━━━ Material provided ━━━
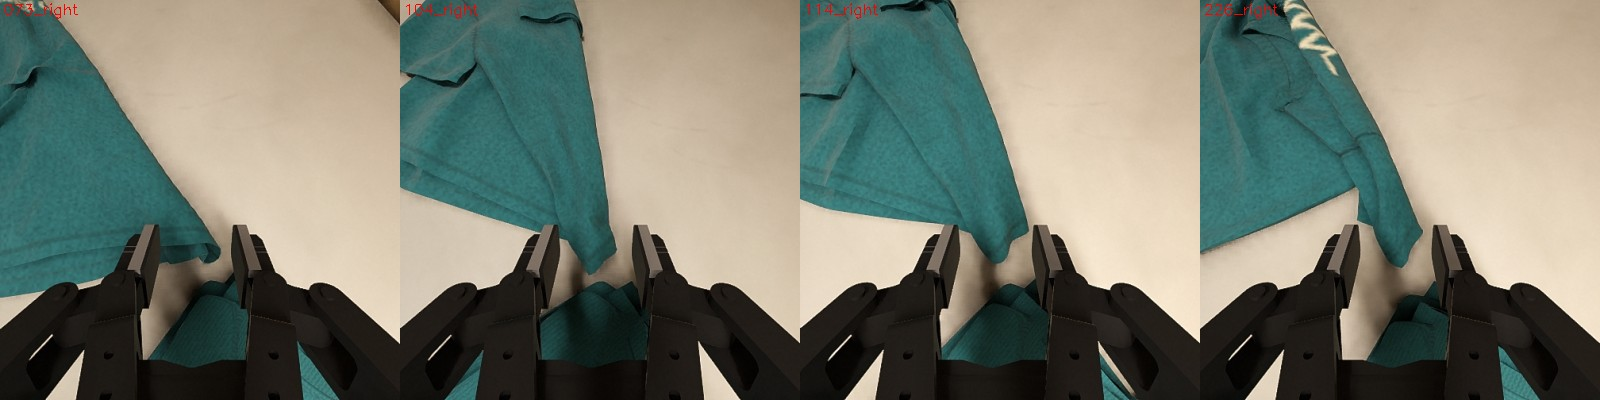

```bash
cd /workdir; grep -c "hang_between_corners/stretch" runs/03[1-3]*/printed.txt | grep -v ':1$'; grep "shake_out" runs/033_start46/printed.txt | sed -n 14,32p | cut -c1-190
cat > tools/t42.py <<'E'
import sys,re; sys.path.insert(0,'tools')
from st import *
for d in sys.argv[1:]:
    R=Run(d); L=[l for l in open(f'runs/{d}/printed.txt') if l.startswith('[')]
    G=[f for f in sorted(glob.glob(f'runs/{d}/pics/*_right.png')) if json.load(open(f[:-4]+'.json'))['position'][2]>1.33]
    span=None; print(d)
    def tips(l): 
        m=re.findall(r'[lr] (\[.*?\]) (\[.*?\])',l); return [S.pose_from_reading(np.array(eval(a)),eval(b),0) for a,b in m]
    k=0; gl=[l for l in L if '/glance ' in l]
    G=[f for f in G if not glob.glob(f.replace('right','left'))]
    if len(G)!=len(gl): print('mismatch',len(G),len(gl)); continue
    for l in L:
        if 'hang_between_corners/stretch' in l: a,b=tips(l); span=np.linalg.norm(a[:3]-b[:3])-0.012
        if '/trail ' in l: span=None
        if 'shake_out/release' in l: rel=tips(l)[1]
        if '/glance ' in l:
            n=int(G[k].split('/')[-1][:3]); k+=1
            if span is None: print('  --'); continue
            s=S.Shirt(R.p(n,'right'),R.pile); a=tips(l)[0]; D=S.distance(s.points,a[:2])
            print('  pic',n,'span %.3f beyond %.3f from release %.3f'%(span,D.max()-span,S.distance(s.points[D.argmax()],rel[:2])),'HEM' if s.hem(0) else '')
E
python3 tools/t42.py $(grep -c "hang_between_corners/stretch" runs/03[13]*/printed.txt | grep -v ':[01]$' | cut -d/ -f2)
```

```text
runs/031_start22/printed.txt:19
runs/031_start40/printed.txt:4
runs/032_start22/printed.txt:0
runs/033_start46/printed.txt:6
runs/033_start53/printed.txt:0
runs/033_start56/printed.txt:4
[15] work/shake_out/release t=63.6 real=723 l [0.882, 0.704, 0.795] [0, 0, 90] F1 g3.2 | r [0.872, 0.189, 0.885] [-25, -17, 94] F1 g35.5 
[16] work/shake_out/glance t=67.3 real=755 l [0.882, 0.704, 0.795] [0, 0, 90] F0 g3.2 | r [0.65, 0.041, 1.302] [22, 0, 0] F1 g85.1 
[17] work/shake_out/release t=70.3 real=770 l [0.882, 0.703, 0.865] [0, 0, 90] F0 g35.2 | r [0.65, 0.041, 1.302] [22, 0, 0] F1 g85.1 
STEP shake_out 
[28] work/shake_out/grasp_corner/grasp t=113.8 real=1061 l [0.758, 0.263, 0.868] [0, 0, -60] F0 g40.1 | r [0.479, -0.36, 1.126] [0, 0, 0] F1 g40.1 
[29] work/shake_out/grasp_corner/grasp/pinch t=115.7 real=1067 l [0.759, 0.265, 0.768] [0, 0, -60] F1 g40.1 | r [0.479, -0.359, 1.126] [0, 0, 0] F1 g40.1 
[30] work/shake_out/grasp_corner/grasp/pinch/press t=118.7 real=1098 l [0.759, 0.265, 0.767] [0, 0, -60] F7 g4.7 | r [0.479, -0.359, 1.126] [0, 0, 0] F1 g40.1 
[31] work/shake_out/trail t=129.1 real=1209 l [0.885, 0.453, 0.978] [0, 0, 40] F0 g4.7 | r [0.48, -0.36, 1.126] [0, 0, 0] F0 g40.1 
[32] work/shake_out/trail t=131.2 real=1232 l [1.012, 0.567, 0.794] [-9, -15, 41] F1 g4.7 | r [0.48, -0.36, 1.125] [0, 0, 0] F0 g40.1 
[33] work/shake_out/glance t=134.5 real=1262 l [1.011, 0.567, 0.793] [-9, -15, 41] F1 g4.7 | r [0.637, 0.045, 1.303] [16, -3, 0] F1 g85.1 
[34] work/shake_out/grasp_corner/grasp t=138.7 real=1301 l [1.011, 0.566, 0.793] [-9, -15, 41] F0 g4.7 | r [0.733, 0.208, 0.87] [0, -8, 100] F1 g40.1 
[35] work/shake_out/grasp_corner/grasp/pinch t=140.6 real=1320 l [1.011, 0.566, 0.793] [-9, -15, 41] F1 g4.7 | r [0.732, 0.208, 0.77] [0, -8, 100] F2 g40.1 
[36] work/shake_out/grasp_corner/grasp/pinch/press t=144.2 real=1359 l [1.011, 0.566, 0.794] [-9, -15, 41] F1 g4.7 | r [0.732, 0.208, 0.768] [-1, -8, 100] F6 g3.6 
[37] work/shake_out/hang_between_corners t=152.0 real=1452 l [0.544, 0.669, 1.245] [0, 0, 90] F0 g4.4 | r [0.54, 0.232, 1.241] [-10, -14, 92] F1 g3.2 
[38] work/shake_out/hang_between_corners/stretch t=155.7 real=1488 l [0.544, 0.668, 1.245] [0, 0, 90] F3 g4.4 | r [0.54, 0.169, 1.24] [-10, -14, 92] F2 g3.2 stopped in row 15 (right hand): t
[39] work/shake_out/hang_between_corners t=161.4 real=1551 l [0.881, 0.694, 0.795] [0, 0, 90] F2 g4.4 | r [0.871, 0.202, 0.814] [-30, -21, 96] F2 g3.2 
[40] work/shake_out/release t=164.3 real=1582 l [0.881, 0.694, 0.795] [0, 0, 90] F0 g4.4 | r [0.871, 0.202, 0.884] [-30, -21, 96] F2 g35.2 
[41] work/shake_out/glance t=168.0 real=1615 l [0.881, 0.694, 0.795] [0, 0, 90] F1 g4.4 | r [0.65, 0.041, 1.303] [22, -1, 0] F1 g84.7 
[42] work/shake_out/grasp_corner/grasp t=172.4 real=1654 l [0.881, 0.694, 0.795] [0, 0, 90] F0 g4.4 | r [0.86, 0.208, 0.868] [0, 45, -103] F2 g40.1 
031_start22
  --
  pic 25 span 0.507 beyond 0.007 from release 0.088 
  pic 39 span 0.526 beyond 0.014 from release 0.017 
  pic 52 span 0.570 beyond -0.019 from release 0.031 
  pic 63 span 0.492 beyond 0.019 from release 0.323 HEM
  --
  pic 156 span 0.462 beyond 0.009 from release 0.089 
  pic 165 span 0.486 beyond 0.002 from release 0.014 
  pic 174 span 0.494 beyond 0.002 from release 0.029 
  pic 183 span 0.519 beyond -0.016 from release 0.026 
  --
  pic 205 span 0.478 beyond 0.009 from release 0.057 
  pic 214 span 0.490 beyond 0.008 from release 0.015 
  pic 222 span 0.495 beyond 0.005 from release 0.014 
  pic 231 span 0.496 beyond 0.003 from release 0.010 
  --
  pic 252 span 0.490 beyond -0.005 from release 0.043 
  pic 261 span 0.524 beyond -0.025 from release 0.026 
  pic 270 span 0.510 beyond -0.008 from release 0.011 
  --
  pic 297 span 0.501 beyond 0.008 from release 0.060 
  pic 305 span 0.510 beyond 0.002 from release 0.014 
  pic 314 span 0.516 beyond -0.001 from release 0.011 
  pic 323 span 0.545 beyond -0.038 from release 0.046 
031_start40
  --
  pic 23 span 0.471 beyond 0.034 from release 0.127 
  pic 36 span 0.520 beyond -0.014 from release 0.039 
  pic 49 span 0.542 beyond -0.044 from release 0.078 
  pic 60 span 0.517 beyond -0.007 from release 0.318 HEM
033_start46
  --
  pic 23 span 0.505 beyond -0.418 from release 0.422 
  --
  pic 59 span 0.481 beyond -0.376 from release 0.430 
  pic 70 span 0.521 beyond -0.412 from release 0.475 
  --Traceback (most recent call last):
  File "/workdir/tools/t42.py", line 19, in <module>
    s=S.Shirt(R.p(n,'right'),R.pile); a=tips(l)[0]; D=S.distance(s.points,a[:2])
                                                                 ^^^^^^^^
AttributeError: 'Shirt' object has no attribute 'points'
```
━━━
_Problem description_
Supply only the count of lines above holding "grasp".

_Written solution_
7